On the one hand, a military parade to honor the 250th anniversary of one of our branches
of the military doesn't seem objectionable.
On the other hand, he just came from a rally.
He turned an appearance in front of the troops into what was hard to distinguish from a political
rally with reporting that the troops who were behind him were screened for appearance and
potential loyalty to Trump, that those who were not going to be liking what Trump was
going to say were not going to be behind him.
And then you have the deployment of troops into Los Angeles on a pretext, an escalation in Los Angeles,
really on a pretext, on a violent incident that, though serious, certainly didn't indicate the
collapse of California's ability to control its streets. That greater context, I think,
is the element that I'm worried about here, not the existence
of a parade on the 250th anniversary of the Army, but this larger context of constant escalation,
constant escalation, puts a darker tone on it, a darker spin on it.
AARON MATEY John Meacham, through the lens of history,
how do you look at this parade tomorrow? I go back to the quote from Colonel
Jack Jacobs, our friend, the Medal of Honor recipient. He said, we're not really a tanks in
the street kind of country, though, of course, he celebrates the United States Army and its 250th
anniversary. But this is something we haven't seen much of in this country.
We haven't. And I think David's right, I think we have to make a distinction between commemorating
and celebrating the remarkable sacrifices of a quarter of a millennium tradition of
the United States Army.
As Colin Powell used to say, we've projected force across the seas and all we've ever asked
for in return is the ground in which to bury our dead. And so at our best, the American tradition is one where we have projected force to defend
and promulgate in many cases the principles of the Declaration of Independence, the most
vital document, the document that the sacred secular scripture, if you will, that animates who we are.

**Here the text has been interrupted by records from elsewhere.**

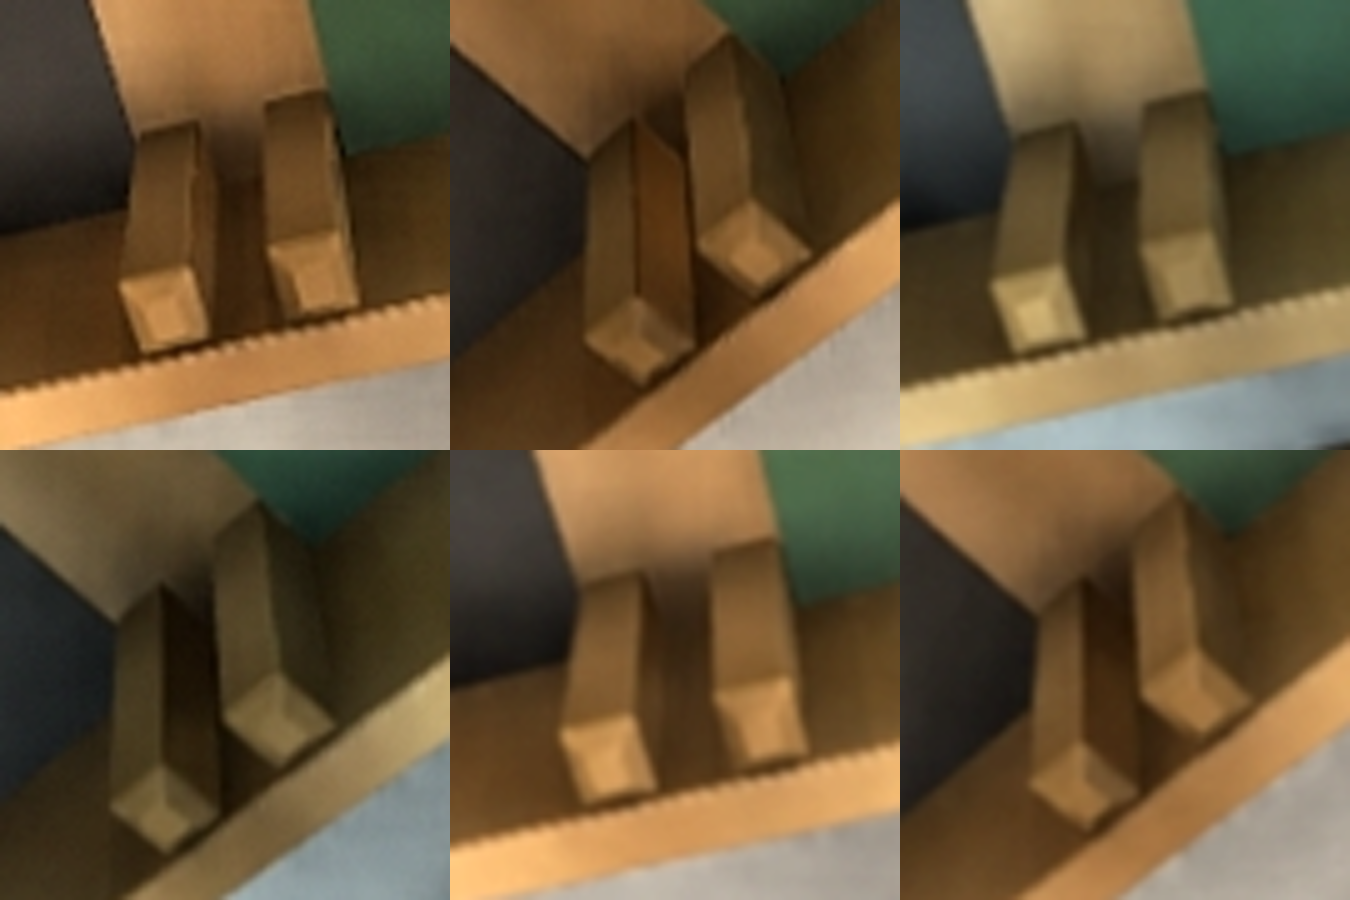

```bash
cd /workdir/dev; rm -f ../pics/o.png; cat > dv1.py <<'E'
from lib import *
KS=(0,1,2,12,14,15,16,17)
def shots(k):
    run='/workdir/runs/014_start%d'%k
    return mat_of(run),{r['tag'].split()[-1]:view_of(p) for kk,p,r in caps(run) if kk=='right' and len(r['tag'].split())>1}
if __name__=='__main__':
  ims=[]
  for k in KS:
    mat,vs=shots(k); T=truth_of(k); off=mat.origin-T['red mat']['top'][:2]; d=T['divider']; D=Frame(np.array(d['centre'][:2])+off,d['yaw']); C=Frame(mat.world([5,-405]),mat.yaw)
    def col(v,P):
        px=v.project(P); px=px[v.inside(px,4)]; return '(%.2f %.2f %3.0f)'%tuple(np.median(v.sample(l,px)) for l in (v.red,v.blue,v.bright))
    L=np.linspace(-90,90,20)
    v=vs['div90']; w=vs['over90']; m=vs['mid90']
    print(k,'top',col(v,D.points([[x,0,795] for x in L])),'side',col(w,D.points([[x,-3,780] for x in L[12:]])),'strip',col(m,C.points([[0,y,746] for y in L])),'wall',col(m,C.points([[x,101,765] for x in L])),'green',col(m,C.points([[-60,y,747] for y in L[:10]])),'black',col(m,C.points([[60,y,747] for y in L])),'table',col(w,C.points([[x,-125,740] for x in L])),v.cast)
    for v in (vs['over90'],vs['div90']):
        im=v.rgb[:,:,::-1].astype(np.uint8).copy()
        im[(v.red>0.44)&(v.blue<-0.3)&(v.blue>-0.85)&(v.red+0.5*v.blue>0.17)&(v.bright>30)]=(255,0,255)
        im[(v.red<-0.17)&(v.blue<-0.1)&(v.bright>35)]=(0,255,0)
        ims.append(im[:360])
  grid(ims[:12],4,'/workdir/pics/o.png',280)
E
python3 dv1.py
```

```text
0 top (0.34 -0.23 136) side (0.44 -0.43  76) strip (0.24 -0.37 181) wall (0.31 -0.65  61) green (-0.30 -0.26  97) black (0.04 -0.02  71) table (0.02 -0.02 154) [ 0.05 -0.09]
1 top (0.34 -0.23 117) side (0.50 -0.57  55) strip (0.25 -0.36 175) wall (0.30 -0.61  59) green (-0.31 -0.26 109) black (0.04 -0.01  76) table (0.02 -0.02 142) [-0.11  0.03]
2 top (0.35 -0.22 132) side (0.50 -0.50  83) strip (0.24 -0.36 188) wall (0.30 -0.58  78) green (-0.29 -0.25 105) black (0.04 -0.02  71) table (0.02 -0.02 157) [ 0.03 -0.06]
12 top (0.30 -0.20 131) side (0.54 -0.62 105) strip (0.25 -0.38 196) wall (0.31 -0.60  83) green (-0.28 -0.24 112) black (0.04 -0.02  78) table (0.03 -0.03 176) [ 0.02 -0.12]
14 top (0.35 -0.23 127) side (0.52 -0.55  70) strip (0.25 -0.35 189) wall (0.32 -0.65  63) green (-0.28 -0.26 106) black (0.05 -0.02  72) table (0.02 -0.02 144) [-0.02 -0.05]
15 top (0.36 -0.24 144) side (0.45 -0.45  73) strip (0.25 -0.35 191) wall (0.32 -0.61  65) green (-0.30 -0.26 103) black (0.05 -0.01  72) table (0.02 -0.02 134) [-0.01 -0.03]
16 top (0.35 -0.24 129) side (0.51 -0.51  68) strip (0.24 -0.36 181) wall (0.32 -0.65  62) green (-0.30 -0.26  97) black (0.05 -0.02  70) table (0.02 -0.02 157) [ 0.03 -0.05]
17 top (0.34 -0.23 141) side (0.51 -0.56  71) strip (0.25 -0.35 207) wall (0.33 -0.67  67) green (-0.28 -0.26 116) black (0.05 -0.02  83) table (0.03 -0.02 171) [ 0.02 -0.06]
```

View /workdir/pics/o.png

And I would suggest to everybody that,
whether it's Los Angeles or the parade,
whatever it might be,
a really good question to ask yourself,
is what we're doing as a country at this particular hour
fulfilling the implications and the
promise of the declaration, or is it pulling us farther away?
And the answer won't always be simple or straightforward, but our finest hours have been the hours in
which we have lived into the declaration.
And so I think remembering that that's what the United
States Army most and best represents and what the country best represents is a
good way to get through the weekend.
John Meacham, thank you as always. New York Times columnist David French, thank
you and happy 250th birthday to the United States Army. Thanks guys.